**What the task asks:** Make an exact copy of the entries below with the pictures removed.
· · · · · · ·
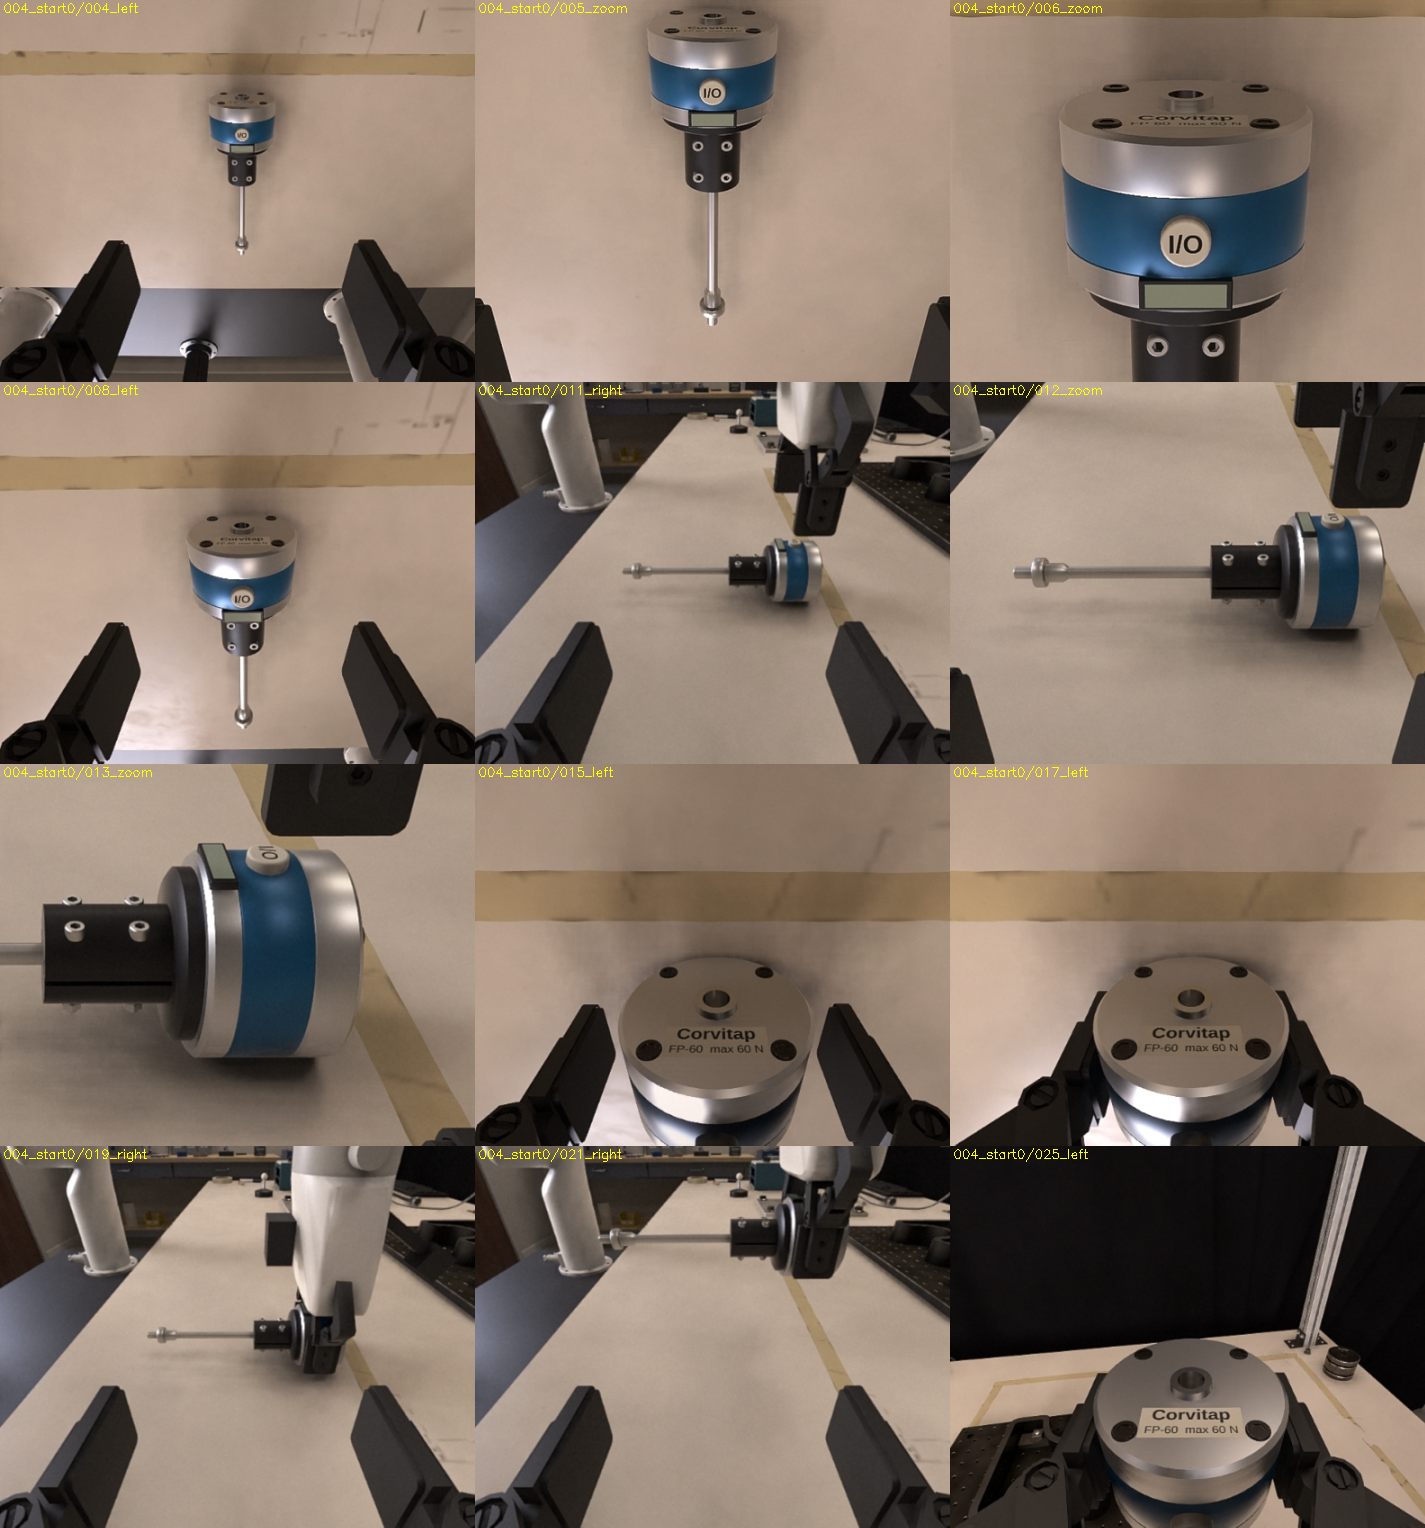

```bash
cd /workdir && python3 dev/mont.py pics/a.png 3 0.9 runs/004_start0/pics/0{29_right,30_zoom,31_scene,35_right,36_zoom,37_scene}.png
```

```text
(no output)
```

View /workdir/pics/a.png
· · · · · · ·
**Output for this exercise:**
```bash
cd /workdir && python3 dev/mont.py pics/a.png 3 0.9 runs/004_start0/pics/0{29_right,30_zoom,31_scene,35_right,36_zoom,37_scene}.png
```

```text
(no output)
```

View /workdir/pics/a.png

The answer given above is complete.